The BMSs that I ran for extended load testing at 125 amps all got up to around 50 Celsius just sitting flat on the table. In a tight enclosure they got up to 90c and started melting the plastic box.

No need for a fan, just some free air for convection is enough.
I guess if the battery and BMS is in a closed box, a vent and a small computer case fan might be of some help. Really the fan part could be a pusher or puller, just as long as the air is exchanged enough.
 
A method of air flow is in the works for my project. The location where the batteries will be placed is currently enclosed, but I plan to add a method of inflow and outflow. Supplementing the passive air flow with an active fan, based on temperature, is something I'll have in Phase II of the project.

Can the BMS sent a high temp signal to a relay? That would be an easy way to trigger the fan.
 
I am comfortable with 120a at 100% duty cycle as long as it gets some air to stay cool.

The BMSs that I ran for extended load testing at 125 amps all got up to around 50 Celsius just sitting flat on the table. In a tight enclosure they got up to 90c and started melting the plastic box.

No need for a fan, just some free air for convection is enough.
Did you do any testing at 1/2 duty cycle 60amps? I wondering if at 60 amps this would stay cool enough to be in a battery case with the cell's
 
I think mine got to around 30C pushing 35A charging. My Alinco PS's heat sink body was around 72C at the same time.
 
A method of air flow is in the works for my project. The location where the batteries will be placed is currently enclosed, but I plan to add a method of inflow and outflow. Supplementing the passive air flow with an active fan, based on temperature, is something I'll have in Phase II of the project.

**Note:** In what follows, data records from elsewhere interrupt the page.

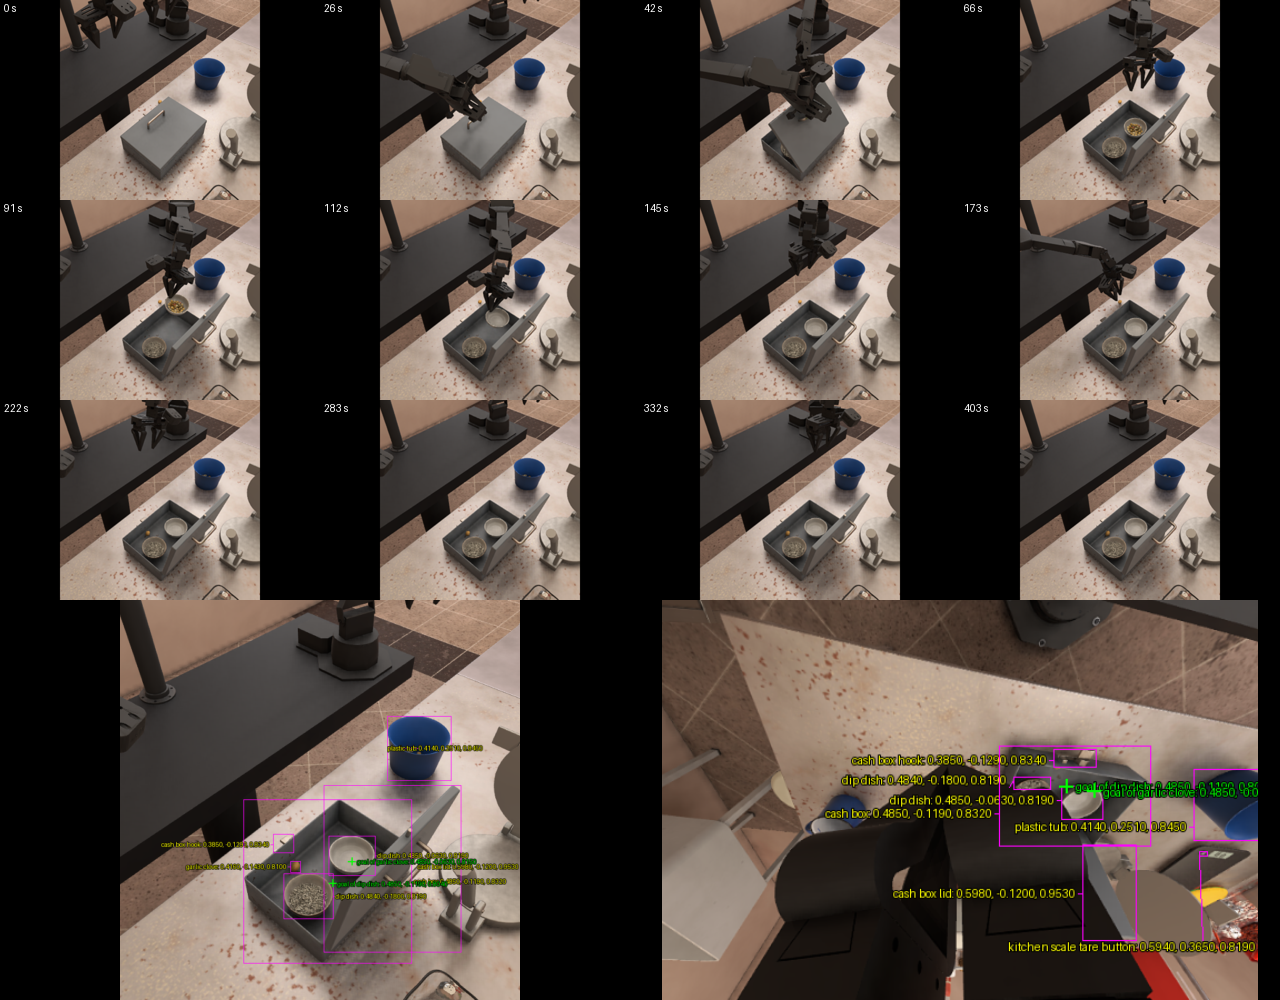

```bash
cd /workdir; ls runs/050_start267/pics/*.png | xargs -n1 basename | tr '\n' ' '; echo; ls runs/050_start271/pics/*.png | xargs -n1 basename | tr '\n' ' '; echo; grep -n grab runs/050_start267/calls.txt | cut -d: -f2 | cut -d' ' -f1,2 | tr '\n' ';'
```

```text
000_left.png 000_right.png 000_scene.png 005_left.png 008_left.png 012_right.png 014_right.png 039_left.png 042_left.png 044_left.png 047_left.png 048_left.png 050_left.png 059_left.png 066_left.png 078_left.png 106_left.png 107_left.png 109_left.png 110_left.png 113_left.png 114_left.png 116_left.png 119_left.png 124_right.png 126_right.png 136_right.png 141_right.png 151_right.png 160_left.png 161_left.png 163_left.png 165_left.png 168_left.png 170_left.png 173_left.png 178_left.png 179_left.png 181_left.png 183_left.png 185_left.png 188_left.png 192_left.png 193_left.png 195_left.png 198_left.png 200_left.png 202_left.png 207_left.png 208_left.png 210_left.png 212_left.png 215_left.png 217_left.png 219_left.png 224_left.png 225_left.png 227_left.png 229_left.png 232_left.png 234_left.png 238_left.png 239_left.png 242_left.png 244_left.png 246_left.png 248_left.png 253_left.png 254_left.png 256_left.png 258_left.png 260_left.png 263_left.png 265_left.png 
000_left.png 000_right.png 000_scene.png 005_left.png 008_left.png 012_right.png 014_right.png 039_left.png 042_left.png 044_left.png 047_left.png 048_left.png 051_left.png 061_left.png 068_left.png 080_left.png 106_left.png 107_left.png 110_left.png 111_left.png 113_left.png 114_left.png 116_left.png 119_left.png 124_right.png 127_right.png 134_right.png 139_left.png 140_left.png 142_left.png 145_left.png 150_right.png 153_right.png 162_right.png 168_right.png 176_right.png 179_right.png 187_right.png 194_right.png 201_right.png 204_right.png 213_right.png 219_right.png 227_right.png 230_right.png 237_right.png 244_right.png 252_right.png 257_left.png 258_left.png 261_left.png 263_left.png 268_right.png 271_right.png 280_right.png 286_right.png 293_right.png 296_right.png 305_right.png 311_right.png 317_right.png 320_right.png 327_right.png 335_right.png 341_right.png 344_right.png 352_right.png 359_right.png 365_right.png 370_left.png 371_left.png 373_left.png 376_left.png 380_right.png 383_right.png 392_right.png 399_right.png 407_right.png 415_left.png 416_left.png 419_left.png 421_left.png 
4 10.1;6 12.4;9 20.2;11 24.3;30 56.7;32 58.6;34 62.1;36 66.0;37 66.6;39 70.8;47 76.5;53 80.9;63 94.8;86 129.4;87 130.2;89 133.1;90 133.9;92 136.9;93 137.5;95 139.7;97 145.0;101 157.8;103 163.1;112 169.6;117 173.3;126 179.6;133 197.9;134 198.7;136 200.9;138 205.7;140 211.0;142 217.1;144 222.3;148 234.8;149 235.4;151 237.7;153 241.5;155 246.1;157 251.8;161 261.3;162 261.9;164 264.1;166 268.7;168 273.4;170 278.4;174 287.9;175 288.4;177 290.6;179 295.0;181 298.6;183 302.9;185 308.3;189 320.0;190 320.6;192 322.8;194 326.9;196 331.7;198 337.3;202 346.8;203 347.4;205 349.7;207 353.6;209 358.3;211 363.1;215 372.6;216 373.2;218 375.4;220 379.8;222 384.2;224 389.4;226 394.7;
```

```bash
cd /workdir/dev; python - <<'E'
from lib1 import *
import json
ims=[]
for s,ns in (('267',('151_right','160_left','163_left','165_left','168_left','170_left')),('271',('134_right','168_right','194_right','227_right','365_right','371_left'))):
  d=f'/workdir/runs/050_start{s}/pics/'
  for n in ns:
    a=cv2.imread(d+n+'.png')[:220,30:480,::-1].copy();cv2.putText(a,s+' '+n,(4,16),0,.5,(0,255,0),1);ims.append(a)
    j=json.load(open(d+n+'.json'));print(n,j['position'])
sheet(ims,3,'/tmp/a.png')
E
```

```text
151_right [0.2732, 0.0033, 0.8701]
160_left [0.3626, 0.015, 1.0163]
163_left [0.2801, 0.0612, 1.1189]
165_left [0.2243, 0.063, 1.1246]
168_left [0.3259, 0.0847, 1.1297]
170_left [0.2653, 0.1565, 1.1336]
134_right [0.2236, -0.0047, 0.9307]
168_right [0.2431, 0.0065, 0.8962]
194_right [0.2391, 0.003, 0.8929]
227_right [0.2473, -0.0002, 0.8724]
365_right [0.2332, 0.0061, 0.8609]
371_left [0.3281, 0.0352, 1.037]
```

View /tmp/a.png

Can the BMS sent a high temp signal to a relay? That would be an easy way to trigger the fan.
This is in the works. I’m reversing engineering the comm protocol so we can run arduino type stuff. A relay module will be no problem.

Did you do any testing at 1/2 duty cycle 60amps? I wondering if at 60 amps this would stay cool enough to be in a battery case with the cell's
I can do that today. I’ll wrap one up in bubble wrap and run it for a while.
 
This is in the works. I’m reversing engineering the comm protocol so we can run arduino type stuff. A relay module will be no problem.


I can do that today. I’ll wrap one up in bubble wrap and run it for a while.
That could be a sticky mess and smelly, too.
 
This is in the works. I’m reversing engineering the comm protocol so we can run arduino type stuff. A relay module will be no problem.

Blue Sky thought here: How about a low temp signal too? That way I could turn on a pad heater - or other suitable heater - to keep the batteries from getting too cold.